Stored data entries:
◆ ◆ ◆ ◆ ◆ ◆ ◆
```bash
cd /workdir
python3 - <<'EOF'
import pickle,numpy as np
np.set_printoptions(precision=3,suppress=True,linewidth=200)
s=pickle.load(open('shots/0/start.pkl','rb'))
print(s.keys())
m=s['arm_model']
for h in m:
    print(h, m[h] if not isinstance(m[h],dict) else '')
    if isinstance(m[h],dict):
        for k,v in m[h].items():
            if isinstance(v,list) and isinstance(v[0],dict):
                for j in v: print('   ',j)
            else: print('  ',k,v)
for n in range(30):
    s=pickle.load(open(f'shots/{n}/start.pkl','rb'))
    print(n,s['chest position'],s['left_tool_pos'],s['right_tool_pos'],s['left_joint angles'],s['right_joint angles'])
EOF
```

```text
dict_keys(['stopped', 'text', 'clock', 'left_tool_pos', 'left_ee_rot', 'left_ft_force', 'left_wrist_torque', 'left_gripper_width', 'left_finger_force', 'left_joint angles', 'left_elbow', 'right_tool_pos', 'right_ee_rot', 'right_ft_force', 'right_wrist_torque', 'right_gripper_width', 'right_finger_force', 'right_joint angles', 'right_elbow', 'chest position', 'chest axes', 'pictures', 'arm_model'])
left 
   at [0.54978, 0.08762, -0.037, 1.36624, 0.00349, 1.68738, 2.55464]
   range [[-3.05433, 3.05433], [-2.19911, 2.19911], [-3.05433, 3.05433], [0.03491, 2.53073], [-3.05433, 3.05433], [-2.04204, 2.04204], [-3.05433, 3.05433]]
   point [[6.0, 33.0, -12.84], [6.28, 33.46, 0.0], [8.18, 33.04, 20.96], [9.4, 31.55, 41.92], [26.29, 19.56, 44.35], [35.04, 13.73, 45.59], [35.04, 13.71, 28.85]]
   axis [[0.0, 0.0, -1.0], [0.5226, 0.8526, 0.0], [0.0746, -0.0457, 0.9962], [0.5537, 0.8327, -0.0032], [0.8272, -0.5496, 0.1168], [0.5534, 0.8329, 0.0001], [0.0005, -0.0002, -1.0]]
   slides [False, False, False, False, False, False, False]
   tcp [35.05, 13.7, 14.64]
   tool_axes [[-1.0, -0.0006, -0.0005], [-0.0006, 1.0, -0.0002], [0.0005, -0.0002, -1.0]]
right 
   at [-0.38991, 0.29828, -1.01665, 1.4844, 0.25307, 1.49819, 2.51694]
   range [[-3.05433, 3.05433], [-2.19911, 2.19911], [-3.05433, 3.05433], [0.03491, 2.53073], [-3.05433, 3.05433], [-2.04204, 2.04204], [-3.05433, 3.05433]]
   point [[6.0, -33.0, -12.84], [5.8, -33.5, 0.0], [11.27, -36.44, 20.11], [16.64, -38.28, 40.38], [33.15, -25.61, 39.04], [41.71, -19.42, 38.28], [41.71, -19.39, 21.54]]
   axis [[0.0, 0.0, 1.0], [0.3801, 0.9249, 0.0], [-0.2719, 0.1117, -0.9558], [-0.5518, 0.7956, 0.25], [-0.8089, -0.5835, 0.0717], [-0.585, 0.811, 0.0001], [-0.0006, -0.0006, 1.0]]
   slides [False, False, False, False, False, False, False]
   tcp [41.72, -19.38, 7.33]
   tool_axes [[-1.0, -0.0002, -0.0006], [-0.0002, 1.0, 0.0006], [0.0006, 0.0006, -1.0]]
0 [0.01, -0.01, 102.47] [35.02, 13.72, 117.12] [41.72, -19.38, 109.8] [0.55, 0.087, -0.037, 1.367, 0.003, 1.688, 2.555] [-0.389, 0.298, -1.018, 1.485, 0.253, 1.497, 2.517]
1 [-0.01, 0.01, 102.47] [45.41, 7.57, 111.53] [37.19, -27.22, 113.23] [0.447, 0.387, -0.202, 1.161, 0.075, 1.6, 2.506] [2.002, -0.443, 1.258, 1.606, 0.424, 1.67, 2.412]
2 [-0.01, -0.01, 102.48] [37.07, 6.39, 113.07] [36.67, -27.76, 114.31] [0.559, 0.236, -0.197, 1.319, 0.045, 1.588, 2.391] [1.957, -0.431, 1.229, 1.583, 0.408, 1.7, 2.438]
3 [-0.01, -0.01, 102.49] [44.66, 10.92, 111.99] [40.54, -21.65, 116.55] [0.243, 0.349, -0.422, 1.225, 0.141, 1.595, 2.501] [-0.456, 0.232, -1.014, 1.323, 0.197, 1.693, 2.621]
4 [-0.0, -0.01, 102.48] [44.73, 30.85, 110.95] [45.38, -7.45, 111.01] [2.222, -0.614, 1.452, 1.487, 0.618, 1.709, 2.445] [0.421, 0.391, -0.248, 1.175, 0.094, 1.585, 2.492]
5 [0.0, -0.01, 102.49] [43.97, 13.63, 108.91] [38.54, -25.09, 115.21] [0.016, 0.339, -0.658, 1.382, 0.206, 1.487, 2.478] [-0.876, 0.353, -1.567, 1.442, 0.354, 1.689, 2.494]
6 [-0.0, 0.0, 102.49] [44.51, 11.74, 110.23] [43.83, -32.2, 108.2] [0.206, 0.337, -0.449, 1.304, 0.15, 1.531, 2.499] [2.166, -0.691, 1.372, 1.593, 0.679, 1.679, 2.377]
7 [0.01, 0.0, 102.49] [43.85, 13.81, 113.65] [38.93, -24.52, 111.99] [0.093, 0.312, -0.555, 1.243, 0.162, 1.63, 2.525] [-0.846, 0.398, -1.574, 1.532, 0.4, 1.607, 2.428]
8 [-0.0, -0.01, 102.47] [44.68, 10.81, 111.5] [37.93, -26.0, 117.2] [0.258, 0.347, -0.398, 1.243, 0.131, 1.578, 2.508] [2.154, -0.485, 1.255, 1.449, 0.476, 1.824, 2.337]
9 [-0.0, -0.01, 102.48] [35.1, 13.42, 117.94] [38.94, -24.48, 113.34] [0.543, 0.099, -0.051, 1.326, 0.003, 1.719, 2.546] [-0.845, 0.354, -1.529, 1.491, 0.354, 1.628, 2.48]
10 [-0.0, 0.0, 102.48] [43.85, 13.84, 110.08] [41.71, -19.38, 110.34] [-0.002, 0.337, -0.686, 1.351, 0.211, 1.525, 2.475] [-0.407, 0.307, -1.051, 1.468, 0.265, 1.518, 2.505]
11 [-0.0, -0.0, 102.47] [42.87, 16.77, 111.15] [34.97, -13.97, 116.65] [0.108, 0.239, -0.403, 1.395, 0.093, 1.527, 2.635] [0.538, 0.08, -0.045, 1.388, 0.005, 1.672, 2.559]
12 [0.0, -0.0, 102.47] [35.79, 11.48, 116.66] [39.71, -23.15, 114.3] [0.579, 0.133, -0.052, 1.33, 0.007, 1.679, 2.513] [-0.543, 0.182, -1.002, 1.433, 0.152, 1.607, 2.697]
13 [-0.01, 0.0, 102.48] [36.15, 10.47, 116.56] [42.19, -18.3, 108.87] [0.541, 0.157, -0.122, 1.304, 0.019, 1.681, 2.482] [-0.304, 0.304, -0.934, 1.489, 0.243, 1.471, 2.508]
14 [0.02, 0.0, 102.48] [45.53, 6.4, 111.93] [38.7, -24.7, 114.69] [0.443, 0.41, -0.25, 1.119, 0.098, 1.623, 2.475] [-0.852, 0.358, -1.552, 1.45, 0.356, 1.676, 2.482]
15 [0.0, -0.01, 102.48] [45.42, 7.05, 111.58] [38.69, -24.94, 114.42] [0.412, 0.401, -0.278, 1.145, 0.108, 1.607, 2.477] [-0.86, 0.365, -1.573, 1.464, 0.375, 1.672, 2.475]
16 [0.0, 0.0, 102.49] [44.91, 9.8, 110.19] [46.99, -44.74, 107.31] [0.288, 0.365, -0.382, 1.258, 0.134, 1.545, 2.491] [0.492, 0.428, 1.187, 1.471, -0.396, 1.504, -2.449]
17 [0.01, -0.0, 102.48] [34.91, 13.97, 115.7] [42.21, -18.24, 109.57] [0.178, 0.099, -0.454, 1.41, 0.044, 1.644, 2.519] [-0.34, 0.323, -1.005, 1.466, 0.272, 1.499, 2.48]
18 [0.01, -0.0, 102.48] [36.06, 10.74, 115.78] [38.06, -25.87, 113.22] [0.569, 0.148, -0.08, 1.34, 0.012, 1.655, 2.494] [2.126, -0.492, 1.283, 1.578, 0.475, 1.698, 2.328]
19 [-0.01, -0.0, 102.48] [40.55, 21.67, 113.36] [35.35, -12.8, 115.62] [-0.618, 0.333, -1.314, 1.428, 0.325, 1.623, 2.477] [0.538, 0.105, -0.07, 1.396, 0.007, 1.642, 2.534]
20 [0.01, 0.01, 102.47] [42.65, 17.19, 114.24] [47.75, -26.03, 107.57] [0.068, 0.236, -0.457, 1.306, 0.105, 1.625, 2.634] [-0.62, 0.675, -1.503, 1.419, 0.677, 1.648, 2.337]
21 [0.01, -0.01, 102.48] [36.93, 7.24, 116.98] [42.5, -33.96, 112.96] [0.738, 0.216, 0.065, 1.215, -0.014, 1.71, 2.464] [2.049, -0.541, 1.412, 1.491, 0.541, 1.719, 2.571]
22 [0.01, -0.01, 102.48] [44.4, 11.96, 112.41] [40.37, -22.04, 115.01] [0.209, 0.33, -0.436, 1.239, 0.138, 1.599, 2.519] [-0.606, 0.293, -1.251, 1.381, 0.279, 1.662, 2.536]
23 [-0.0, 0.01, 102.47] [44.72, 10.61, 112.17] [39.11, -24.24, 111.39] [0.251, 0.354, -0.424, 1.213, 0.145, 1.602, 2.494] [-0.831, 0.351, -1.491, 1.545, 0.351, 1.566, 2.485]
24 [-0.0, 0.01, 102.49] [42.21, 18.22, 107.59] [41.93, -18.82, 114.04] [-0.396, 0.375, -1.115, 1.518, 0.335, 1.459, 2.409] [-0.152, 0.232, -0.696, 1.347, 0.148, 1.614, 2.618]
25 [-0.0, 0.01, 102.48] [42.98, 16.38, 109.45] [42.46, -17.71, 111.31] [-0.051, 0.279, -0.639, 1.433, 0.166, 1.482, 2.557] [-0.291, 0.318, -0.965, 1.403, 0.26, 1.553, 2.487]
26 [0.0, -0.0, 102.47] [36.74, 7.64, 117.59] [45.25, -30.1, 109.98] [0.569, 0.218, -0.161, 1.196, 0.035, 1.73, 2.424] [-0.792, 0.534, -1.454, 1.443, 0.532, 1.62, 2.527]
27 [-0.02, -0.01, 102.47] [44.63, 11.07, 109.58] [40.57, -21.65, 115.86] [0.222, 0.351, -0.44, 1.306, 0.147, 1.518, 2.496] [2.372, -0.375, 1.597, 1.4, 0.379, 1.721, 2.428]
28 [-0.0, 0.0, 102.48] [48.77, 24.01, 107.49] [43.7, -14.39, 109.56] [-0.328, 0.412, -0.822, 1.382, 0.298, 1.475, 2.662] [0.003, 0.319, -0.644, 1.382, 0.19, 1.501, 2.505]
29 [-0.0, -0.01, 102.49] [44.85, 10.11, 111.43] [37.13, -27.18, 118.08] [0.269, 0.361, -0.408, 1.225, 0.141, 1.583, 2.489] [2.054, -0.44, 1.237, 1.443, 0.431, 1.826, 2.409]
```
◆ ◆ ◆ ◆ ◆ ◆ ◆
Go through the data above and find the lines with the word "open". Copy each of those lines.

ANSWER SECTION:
s=pickle.load(open('shots/0/start.pkl','rb'))
    s=pickle.load(open(f'shots/{n}/start.pkl','rb'))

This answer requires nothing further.